Scibelli v Beacon Bldg. Group, LLC

Annotate this Case
[*1] Scibelli v Beacon Bldg. Group, LLC 2014 NY Slip Op 24199 Decided on June 20, 2014 Supreme Court, Queens County Siegal, J. Published by New York State Law Reporting Bureau pursuant to Judiciary Law § 431. This opinion is uncorrected and subject to revision before publication in the printed Official Reports.

Decided on June 20, 2014
Supreme Court, Queens County

Robert F. Scibelli, Petitioner,

against

Beacon Building Group, LLC and Craig Belesi, Individually, , Respondents.



14376/12



The appearances of counsel:

Attorney for Petitioner

Law Offices of Karl Brodzansky

One Old Country Rd.

Ste 427

Carle Place, NY 11514

Attorney for Respondents

Abrams, Fensterman, Fensterman, Eisman, Formato, Ferrara & Einiger, LLP

1111 Marcus Avenue, Ste 107

Lake Success, New York 11042
Bernice D. Siegal, J.

The following papers numbered 1 to 16 read on this motion for an order granting to petitioner (1) pursuant to New York Limited Liability Company Law §702, dissolving respondent, Beacon building Group, LLC; (2) pursuant to New York Limited Liability Company Law §1104-a, dissolving respondent, Beacon building Group, LLC; (3) appointing petitioner as Receiver for purpose of winding down, obtaining a full accounting and liquidating the respondent, Beacon building Group, LLC; (4) directing and compelling the respondent, Belesi, to fully account for his conduct in the management and disposition of the profits and property of the respondent, Beacon building Group, LLC; (5) directing and compelling the respondent, Belesi, to pay to the petitioner his rightful and proportionate share of any money the value of any property which the respondent acquired unto himself, and/or transferred to others, or lost, wasted, dissipated, by or through the actions of the respondent, Belesi, and/or failure to perform or by violation of his duties; (6) enjoining and restraining the respondent, Belesi, from transferring, hypothecating, encumbering and/or dissipating any asset(s) of Beacon building Group, LLC; and (7) awarding petitioner a sum for [*2]damages sustained.



PAPERS

NUMBERED

Order to Show Cause - Affidavits-Exhibits..............................1 - 4

Affirmation in Opposition........................................................5-9

Reply Affirmation.....................................................................10 - 12

Sur-Reply..................................................................................13 - 14

Petitioner's Rebuttal to Sur-Reply...........................................15 - 16

Upon the foregoing papers, it is hereby ordered that the motion is resolved as follows:

I. Facts

In this action, petitioner, Robert Scibelli, has filed an Order to Show Cause to dissolve Beacon Building Group, LLC (Beacon), pursuant to Limited Liability Company Law § 702 and Business Corporation Law § 1104-a, for an accounting, to be appointed a Receiver, for certain damages, to compel respondent Craig Belesi to provide certain documents needed for an accounting, and for attorneys' fees. This Court allowed Belesi to file a Sur-Reply and Scibelli to file a Rebuttal to Sur-Reply.

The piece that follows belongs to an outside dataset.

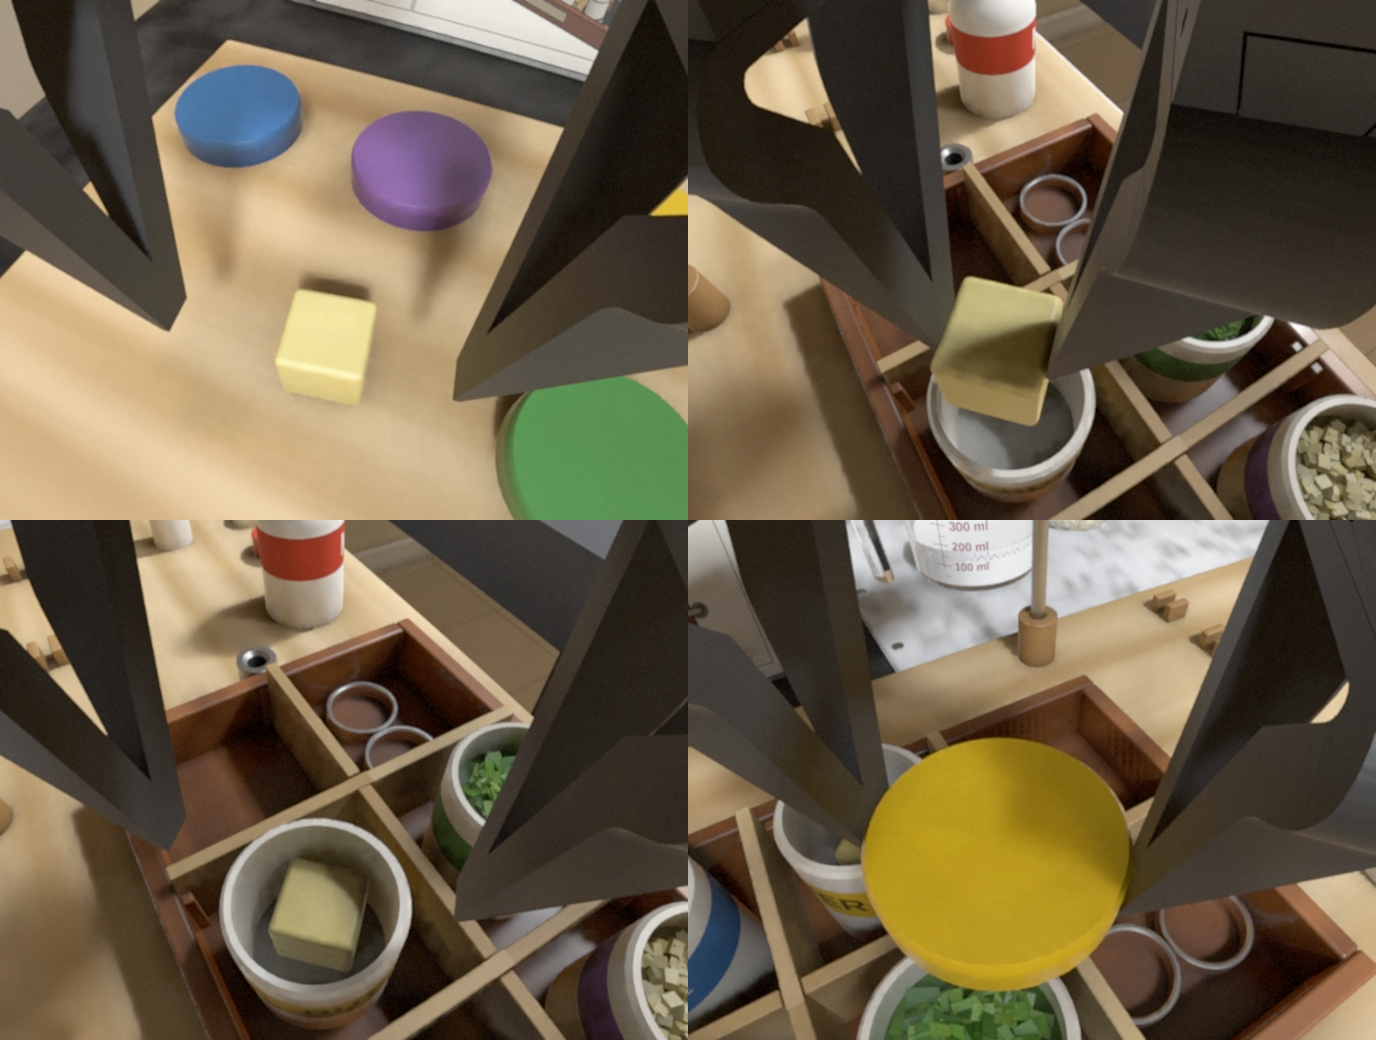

Scibelli and Belesi were co-owners of Beacon, a limited liability corporation. As per Beacon's Operating Agreement, Scibelli owned 25% of the shares in the company, while Belesi owns 75% of the shares in the company. Scibelli alleges that Belesi rescinded Scibelli's access to Beacon's financial records and bank accounts; failed to pay the amount due on one of Beacon's credit cards that was guaranteed by Scibelli, resulting in Scibelli paying $9,921.00 to Chase; improperly used Beacon's funds to make payments to himself and family members; and stopped paying Scibelli a salary or benefits while paying himself and family members.

Belesi has not disputed those allegations.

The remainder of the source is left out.